Даже как у Иисуса Иоанн был любимейшим, так у Гришки — Павлик, поварок из греческой кухмистерской с Садовой.

Гришка любил Павлика за молодость и необычайную смелость.

Павлик действительно был смел.

Прямо не умел бояться. Не понимал боязни.

Гришка о нем говорил так (философствовать, как и Христос, он любил):

— Есть люди всякие, каких чудаков бабы не родят. Я вот музыки не понимаю. Один черт для меня, что пианино, что трензель или барабан. Шум, и больше ничего. А скрипку терпеть не могу. Пищит, скулит, точно нищего через Урал тянет. А вот Павлик страха не понимает. Как вот я — музыки. Верно, Павлик, не понимаешь?

Павлик смеется весело, по-детски. И по-детски смотрит глуповатыми, красивыми, как у куклы, глазами:

— Как не понимаю? Что я — чума, что ли? Я знаю: страшно. А только не знаю, как это страшно-то бывает.

— Погоди! — перебивает Гришка. — Идешь ты, скажем, с Лизкой со своей на Митрофаниевском кладбище.

— Никогда мы с ней там не гуляем. Скучно, да и воняет.

— Дурак! Это мы предположим. Понял?

— Ну ладно, понял.

— Ни черта ты не понял… Значит, идешь. Теперь, вдруг из могилы — мертвец. Паршивый такой, почти сгнил.

— Стой! Как же он может?..

— Э! Не перебивай… Это так, вроде сказки. Ну, вылез это… «Ты чего, мол, шкет, со шкицею треплешься, мне, мертвецу, спать не даешь?» Понял? Это мертвец тебя спрашивает.

Павлик смотрит на Гришку непонимающими глазами и начинает вполголоса:

— До-ля-фа!.. Ты не ври…

Гришка безнадежно машет рукой.

Парни смеются.

Павлик не понимает страха, а потому обнаруживание у людей страха, боязни интересует и забавляет его. Особенно если люди боятся пустяков: крыс, пауков, тараканов, щекотки.

Павлик, так же как и ничего, не боится и щекотки, и люди, боящиеся ее, для него необыкновенно смешны и забавны, даже необычайны, как какие-нибудь редкие существа.

Это заставляет его чуть не ежедневно щекотать одного из покрошей, Кольку-Бульонного.

Бульонный — из «чистых», сын вдовы-чиновницы, самый слабый из парней.

Даже малолетний Самсончик с ним справляется.

По будням, в послеобеденные часы, прямо из кухмистерской или после разноса обедов на квартиры, с пустыми судками, Павлик наведывается к Покрову.

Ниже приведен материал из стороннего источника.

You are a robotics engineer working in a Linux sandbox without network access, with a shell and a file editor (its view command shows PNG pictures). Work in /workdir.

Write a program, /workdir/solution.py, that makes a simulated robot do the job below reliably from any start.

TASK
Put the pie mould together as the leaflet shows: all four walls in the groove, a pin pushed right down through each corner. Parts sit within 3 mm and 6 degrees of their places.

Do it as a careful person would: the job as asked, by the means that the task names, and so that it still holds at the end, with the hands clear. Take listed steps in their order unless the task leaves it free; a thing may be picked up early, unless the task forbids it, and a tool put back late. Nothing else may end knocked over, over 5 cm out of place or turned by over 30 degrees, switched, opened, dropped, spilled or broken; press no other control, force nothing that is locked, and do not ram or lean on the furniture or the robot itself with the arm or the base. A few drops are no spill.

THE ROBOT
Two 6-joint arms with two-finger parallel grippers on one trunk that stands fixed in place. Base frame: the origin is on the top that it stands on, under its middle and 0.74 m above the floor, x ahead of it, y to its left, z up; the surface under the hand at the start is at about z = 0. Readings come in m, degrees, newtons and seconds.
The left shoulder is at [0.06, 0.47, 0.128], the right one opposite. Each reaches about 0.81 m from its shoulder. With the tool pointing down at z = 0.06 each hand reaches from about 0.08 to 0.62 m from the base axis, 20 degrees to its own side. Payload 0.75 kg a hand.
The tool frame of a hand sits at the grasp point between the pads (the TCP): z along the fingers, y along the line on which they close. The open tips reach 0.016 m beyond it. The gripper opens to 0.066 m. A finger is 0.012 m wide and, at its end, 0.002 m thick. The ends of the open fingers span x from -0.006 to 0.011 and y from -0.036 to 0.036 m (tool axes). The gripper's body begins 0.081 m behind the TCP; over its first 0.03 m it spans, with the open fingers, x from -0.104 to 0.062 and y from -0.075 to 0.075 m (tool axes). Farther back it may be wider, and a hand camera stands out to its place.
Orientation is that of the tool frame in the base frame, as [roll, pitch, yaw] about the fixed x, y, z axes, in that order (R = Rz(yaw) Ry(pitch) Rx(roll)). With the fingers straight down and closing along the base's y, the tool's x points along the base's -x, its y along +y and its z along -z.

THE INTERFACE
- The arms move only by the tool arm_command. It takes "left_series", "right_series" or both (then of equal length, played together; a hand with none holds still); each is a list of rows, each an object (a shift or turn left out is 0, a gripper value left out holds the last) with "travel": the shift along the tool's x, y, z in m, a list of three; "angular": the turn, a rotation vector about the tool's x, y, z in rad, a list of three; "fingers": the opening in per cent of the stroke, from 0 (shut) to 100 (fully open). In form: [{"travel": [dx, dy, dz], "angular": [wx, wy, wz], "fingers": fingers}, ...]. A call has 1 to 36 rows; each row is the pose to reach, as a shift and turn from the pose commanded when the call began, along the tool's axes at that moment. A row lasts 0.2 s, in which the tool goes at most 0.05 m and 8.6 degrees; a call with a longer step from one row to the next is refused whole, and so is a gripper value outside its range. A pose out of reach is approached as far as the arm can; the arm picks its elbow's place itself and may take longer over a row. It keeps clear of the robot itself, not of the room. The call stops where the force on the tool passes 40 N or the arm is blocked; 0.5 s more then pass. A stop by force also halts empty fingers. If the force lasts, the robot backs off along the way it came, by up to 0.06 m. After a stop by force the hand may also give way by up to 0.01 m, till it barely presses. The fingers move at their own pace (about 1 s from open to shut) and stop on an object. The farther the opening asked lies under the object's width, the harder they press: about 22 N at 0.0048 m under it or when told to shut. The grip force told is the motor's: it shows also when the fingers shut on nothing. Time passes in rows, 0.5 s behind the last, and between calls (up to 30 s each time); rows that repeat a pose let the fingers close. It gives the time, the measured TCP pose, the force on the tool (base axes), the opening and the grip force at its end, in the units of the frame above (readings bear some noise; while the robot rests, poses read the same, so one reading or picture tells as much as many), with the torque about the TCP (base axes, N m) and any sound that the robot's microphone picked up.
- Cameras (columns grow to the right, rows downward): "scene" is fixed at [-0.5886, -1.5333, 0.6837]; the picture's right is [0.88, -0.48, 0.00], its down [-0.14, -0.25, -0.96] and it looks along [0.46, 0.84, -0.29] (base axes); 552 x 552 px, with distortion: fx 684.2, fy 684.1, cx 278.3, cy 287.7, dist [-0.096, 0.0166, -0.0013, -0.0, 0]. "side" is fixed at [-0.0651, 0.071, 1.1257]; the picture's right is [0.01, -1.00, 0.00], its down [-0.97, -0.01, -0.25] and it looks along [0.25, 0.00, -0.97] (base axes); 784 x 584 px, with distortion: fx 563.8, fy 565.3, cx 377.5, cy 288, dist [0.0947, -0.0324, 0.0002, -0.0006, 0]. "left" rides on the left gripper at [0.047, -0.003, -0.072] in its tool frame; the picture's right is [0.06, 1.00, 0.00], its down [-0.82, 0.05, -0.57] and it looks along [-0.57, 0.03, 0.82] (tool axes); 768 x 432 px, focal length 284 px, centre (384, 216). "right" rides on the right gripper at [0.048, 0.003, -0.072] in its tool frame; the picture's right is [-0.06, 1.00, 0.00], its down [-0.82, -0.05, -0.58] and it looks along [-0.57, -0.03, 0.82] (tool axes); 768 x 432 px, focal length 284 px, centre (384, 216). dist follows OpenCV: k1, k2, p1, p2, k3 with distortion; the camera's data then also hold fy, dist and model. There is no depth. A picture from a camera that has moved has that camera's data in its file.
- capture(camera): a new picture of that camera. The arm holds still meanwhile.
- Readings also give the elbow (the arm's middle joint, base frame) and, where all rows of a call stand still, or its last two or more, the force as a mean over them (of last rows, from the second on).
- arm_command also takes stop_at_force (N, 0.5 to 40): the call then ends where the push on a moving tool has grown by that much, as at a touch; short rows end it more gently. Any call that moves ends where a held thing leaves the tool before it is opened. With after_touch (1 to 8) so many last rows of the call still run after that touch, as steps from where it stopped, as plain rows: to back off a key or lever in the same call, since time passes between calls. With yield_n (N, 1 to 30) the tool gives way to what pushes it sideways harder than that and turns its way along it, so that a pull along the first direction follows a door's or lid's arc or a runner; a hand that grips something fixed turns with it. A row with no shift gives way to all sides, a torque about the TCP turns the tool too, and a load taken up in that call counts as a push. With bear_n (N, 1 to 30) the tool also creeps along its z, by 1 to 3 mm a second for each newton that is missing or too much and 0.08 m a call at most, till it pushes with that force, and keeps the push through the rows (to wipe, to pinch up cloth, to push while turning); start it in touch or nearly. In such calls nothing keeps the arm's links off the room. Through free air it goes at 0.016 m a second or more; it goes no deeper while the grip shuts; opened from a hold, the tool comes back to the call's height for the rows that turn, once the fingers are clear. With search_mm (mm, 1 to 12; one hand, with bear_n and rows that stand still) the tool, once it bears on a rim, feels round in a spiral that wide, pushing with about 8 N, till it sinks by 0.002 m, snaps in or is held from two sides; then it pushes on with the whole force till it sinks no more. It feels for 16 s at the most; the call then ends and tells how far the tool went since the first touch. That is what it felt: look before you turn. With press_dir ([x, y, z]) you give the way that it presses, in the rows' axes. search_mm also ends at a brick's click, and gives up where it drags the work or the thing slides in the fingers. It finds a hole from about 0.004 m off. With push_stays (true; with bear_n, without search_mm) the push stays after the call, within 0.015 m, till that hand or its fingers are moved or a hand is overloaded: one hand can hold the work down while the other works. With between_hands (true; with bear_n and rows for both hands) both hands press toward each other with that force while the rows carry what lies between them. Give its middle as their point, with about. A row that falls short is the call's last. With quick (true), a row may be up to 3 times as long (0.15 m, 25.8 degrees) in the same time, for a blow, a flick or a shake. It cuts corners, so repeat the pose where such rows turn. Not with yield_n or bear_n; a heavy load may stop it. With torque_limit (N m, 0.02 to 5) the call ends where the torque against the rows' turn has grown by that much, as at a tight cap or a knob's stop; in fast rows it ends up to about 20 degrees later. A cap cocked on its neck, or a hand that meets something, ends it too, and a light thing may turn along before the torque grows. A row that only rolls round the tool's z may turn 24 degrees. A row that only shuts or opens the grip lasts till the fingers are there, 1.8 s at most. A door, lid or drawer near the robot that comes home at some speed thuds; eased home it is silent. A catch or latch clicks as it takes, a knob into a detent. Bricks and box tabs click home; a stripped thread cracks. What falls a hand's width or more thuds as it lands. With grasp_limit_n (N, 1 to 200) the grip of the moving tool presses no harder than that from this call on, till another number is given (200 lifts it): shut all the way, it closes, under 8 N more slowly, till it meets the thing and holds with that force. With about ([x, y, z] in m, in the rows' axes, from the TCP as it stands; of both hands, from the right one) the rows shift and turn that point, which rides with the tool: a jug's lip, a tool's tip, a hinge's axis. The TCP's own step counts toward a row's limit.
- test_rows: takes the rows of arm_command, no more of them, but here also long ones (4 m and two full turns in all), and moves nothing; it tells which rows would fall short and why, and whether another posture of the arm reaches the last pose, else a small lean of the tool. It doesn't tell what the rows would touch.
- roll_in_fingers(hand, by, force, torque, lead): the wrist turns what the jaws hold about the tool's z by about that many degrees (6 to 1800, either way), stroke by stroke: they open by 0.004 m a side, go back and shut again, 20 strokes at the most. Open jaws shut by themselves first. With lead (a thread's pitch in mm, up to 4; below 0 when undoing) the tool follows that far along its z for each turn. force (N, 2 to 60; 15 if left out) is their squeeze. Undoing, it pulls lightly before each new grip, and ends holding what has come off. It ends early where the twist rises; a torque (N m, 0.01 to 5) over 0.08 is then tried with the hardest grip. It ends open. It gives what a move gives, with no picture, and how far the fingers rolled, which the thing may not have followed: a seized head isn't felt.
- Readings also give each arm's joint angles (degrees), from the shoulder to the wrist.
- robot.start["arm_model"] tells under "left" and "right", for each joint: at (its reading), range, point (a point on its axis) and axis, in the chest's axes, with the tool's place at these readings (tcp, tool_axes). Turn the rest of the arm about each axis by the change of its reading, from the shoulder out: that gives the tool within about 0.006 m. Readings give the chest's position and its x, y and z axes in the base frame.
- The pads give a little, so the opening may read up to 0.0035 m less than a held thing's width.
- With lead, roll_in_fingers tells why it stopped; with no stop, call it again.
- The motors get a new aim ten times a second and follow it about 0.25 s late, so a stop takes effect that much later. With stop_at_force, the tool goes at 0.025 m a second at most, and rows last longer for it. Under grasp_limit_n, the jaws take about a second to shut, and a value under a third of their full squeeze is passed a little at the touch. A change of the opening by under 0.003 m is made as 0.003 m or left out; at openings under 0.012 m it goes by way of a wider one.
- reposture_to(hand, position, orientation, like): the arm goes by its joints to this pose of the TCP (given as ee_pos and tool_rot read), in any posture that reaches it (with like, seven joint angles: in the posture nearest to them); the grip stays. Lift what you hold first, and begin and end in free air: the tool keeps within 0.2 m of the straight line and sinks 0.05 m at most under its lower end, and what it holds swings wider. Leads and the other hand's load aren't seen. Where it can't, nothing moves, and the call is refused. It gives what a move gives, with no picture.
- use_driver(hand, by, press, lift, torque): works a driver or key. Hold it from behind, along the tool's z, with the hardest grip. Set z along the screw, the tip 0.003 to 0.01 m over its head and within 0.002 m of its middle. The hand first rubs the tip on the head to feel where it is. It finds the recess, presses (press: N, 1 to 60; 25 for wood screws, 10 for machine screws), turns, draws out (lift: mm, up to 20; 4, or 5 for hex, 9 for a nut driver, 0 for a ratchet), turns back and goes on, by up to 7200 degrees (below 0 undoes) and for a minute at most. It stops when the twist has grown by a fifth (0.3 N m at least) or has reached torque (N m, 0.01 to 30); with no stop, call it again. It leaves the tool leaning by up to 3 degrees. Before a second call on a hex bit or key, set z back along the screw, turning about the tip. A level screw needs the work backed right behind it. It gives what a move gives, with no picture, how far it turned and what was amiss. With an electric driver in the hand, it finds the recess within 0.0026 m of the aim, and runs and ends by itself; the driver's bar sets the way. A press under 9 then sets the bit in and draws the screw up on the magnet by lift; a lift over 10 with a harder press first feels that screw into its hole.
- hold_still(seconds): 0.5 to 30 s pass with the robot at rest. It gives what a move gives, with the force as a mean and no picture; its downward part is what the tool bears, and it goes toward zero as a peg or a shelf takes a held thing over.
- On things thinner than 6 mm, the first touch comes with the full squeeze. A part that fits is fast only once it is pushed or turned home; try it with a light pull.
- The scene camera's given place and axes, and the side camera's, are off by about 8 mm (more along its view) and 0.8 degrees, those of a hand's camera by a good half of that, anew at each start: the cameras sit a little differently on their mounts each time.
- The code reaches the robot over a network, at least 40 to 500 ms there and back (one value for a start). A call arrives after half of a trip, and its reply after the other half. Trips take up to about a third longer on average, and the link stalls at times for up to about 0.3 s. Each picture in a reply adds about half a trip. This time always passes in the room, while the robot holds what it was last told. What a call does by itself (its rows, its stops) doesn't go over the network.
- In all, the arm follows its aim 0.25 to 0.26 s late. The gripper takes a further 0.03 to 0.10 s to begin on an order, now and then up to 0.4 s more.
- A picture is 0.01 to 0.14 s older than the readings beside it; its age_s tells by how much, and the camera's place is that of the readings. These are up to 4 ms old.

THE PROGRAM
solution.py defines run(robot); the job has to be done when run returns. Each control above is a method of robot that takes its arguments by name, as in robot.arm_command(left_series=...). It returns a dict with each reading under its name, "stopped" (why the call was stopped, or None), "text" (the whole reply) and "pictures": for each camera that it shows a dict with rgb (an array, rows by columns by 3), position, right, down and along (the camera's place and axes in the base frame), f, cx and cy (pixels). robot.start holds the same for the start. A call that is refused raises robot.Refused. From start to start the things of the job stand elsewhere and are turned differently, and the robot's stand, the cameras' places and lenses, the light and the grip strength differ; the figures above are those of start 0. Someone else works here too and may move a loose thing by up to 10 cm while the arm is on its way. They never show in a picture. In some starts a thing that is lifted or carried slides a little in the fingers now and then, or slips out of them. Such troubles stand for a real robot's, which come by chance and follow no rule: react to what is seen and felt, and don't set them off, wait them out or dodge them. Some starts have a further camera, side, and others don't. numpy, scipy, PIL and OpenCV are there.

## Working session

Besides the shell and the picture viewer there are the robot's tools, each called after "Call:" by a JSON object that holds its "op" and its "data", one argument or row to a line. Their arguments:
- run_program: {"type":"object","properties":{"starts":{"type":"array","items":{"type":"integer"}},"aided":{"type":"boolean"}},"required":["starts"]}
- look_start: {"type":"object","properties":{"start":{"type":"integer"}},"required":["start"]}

Завидя его, покроши, смеясь, Кольке:

— Сейчас тебе, Бульонный, жара будет.

А Павлик, белым костюмом и колпаком, сытыми щеками и улыбкою мелкозубого рта напоминающий веселого здоровяка поваренка с жорж-борманских реклам, садится рядом с Колькою, вздрагивающим от одного взгляда своего вечного мучителя, и говорит, подмигивая парням:

— Бульонный, поди, по мне стосковался?

— Брось трепаться, Павлушка! — сразу пугался парень.

— Зачем трепаться? На гармозе сыграю, только и всего.

Павлик, не торопясь, засучивал на полных розовых руках рукава, скидывал с жарких ног башмаки.

Затем, так же не торопясь, валил слабосильного Кольку, садился верхом.

Точно нехотя проводил пальцами по вздрагивающим Колькиным бокам.

Тот отчаянно взвизгивал, начинал биться, силясь сбросить с себя тяжелого, полнотелого Павлика.

— Мало, брат, каши ел, матка, поди, бульоном кормила, — смеялся веселый палач.

Ловил Колькины руки, раскидывал их в стороны, прижимал в сгибах толстыми пятками и начинал работать вовсю: быстро мелькали пальцы, забегали под мышки, останавливались.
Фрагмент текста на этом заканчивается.